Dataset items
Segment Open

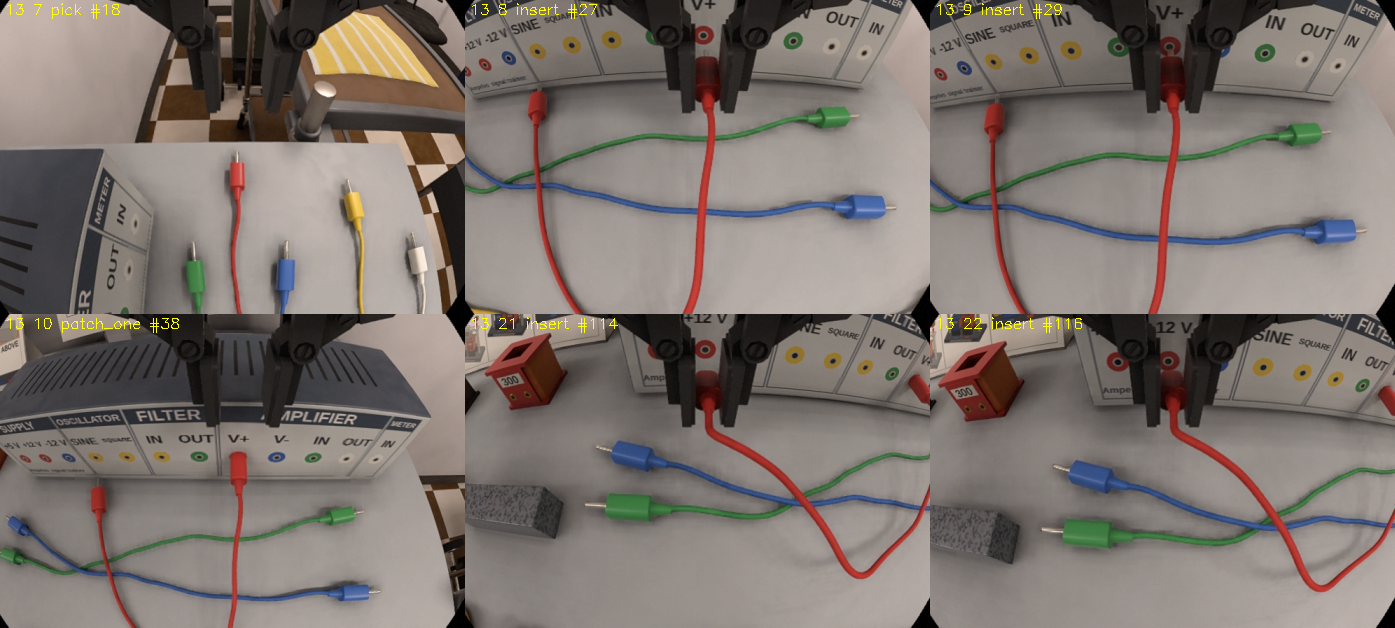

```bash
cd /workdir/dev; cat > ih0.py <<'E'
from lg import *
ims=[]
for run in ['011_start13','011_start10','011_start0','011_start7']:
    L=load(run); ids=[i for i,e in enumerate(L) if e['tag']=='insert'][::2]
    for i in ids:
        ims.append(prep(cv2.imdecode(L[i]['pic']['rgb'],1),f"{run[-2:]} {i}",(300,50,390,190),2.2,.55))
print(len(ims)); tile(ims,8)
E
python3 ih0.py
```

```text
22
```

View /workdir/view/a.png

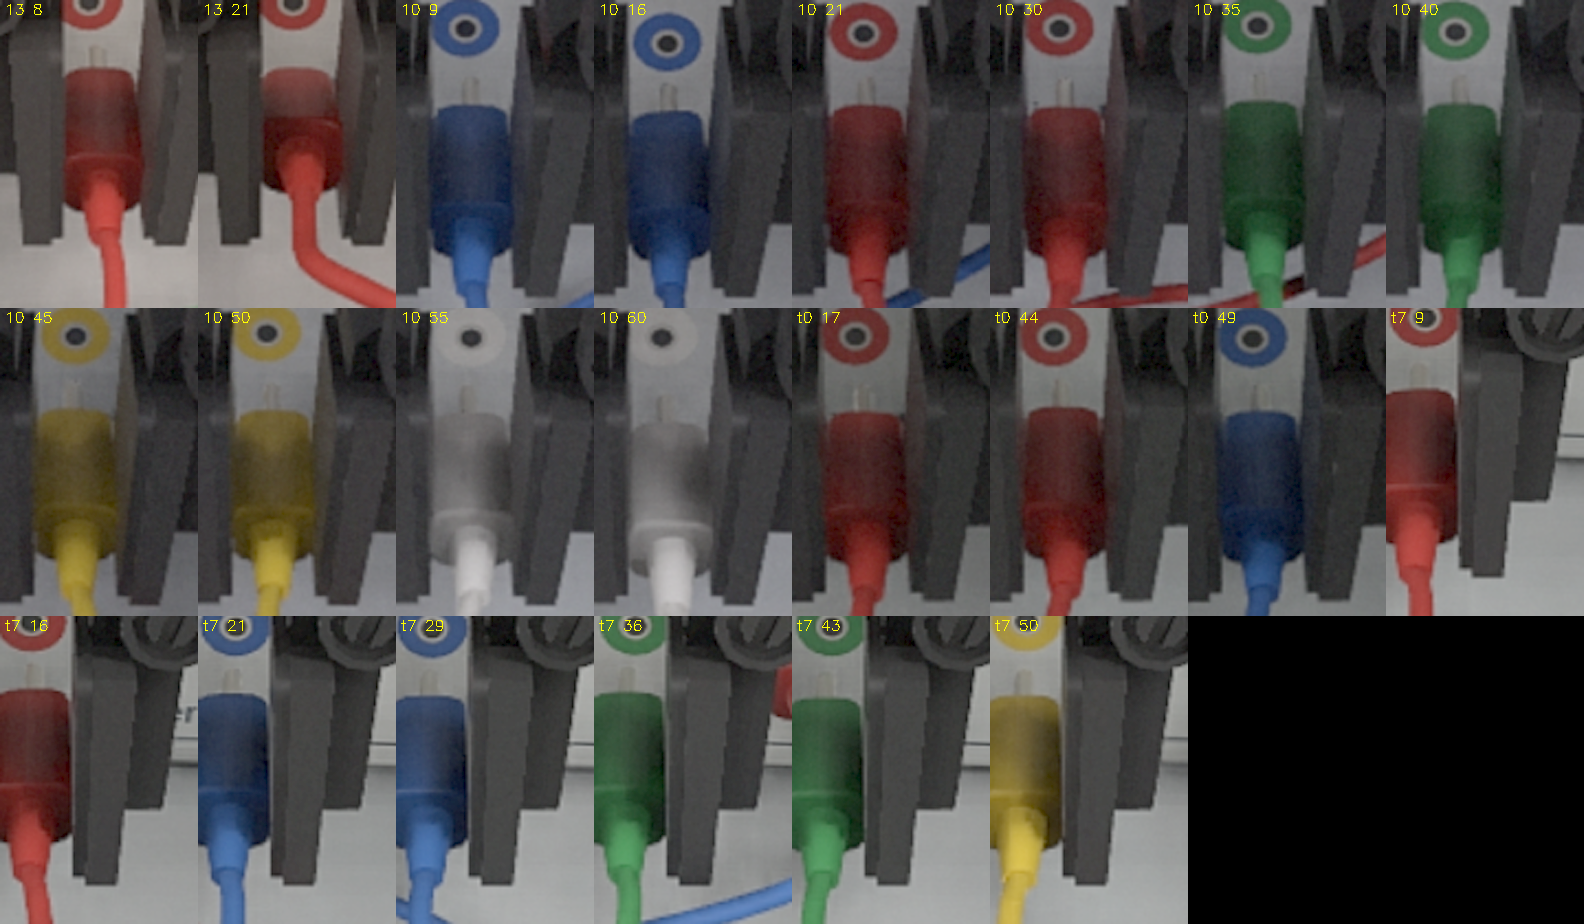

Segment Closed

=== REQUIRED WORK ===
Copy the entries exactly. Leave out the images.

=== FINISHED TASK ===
```bash
cd /workdir/dev; cat > ih0.py <<'E'
from lg import *
ims=[]
for run in ['011_start13','011_start10','011_start0','011_start7']:
    L=load(run); ids=[i for i,e in enumerate(L) if e['tag']=='insert'][::2]
    for i in ids:
        ims.append(prep(cv2.imdecode(L[i]['pic']['rgb'],1),f"{run[-2:]} {i}",(300,50,390,190),2.2,.55))
print(len(ims)); tile(ims,8)
E
python3 ih0.py
```

```text
22
```

View /workdir/view/a.png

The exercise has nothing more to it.